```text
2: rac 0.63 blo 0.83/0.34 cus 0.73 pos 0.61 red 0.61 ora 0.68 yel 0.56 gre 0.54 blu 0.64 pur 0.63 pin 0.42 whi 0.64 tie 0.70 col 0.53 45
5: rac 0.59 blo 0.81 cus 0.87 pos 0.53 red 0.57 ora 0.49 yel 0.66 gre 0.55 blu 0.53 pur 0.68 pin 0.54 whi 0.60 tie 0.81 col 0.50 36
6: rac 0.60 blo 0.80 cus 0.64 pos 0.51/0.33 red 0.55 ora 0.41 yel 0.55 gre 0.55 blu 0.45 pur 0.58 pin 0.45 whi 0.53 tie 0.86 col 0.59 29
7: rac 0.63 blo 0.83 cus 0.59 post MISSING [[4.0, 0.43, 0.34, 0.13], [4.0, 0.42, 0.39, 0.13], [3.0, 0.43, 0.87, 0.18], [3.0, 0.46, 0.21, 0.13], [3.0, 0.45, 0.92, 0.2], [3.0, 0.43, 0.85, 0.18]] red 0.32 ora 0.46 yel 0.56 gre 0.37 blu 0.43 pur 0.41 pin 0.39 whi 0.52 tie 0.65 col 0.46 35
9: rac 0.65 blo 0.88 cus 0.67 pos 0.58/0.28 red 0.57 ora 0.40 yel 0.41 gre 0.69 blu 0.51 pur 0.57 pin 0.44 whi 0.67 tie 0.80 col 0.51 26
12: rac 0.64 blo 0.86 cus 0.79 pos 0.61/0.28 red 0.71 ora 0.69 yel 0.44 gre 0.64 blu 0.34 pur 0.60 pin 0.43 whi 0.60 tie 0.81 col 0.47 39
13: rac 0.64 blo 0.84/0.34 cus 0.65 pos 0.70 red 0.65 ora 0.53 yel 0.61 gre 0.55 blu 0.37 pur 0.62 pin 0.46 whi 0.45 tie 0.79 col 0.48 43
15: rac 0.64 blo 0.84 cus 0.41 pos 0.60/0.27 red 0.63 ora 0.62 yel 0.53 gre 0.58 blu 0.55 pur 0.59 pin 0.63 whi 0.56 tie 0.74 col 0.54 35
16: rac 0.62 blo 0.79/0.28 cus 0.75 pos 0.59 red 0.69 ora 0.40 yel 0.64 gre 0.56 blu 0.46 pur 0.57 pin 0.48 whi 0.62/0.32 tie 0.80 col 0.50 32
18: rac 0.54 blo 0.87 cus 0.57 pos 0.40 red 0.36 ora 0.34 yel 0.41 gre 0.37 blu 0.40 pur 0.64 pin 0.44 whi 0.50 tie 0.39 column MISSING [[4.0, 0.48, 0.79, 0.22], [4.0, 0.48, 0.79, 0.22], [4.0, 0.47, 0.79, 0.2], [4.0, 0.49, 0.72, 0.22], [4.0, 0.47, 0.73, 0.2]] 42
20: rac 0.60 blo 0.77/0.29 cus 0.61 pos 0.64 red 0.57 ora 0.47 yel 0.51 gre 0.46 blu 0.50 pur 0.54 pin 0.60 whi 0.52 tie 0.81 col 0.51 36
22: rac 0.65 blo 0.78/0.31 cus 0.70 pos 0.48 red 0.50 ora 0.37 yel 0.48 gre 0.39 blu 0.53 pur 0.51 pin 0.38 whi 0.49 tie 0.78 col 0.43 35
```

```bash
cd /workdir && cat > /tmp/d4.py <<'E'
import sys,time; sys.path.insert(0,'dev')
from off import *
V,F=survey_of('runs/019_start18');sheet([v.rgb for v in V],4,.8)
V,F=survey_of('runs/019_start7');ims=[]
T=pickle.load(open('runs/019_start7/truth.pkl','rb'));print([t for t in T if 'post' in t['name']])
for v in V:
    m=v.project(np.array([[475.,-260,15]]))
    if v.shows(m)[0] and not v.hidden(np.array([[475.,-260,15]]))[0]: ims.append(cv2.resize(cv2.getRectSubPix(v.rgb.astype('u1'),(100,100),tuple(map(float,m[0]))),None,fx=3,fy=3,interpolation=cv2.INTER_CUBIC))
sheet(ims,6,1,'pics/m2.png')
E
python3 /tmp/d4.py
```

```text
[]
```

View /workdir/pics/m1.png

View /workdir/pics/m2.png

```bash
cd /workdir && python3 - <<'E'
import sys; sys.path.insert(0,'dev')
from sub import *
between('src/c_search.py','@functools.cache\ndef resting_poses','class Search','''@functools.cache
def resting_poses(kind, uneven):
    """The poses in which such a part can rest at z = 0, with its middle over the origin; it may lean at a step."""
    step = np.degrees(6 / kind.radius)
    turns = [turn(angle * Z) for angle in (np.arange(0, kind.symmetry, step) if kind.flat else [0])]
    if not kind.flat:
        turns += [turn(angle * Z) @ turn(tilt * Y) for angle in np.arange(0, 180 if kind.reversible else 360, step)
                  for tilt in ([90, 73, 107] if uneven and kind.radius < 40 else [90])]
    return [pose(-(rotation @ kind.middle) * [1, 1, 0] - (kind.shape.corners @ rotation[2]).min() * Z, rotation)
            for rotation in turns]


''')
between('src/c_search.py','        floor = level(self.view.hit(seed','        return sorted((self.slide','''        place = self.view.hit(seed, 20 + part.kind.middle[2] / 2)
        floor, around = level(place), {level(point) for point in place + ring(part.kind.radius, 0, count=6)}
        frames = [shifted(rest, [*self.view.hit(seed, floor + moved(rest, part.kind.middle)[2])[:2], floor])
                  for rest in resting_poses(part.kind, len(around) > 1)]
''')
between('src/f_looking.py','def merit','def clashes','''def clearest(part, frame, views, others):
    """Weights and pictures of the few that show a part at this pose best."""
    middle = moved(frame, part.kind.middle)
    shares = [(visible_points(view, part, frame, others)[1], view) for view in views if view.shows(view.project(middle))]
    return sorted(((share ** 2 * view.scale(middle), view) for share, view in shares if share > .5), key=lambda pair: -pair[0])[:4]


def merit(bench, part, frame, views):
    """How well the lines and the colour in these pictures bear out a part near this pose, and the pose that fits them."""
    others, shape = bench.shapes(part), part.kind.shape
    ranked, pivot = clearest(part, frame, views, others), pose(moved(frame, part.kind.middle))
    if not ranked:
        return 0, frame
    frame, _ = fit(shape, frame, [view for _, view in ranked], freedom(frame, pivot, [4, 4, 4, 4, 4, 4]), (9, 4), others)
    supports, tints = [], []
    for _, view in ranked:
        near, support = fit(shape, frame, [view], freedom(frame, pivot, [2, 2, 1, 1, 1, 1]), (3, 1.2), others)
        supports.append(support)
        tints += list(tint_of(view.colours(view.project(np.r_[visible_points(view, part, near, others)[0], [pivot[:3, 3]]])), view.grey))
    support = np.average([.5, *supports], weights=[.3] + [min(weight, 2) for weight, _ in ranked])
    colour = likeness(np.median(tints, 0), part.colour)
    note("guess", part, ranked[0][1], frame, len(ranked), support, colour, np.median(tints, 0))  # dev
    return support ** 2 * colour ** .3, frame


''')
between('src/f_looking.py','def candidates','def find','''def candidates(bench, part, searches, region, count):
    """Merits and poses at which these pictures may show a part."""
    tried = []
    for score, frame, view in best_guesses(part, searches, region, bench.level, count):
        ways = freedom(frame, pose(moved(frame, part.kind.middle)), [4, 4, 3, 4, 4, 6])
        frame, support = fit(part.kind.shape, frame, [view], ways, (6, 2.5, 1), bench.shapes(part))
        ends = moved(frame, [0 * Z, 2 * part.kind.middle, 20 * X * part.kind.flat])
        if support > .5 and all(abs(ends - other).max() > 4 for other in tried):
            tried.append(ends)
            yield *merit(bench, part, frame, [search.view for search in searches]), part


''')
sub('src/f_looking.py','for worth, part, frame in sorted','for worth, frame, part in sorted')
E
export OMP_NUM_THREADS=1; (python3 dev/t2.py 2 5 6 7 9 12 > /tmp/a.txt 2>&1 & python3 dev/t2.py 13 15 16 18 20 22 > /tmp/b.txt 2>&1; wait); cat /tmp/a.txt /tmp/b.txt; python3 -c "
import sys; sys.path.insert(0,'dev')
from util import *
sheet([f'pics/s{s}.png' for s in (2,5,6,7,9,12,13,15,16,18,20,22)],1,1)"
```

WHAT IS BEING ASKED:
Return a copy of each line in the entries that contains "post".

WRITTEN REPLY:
7: rac 0.63 blo 0.83 cus 0.59 post MISSING [[4.0, 0.43, 0.34, 0.13], [4.0, 0.42, 0.39, 0.13], [3.0, 0.43, 0.87, 0.18], [3.0, 0.46, 0.21, 0.13], [3.0, 0.45, 0.92, 0.2], [3.0, 0.43, 0.85, 0.18]] red 0.32 ora 0.46 yel 0.56 gre 0.37 blu 0.43 pur 0.41 pin 0.39 whi 0.52 tie 0.65 col 0.46 35
T=pickle.load(open('runs/019_start7/truth.pkl','rb'));print([t for t in T if 'post' in t['name']])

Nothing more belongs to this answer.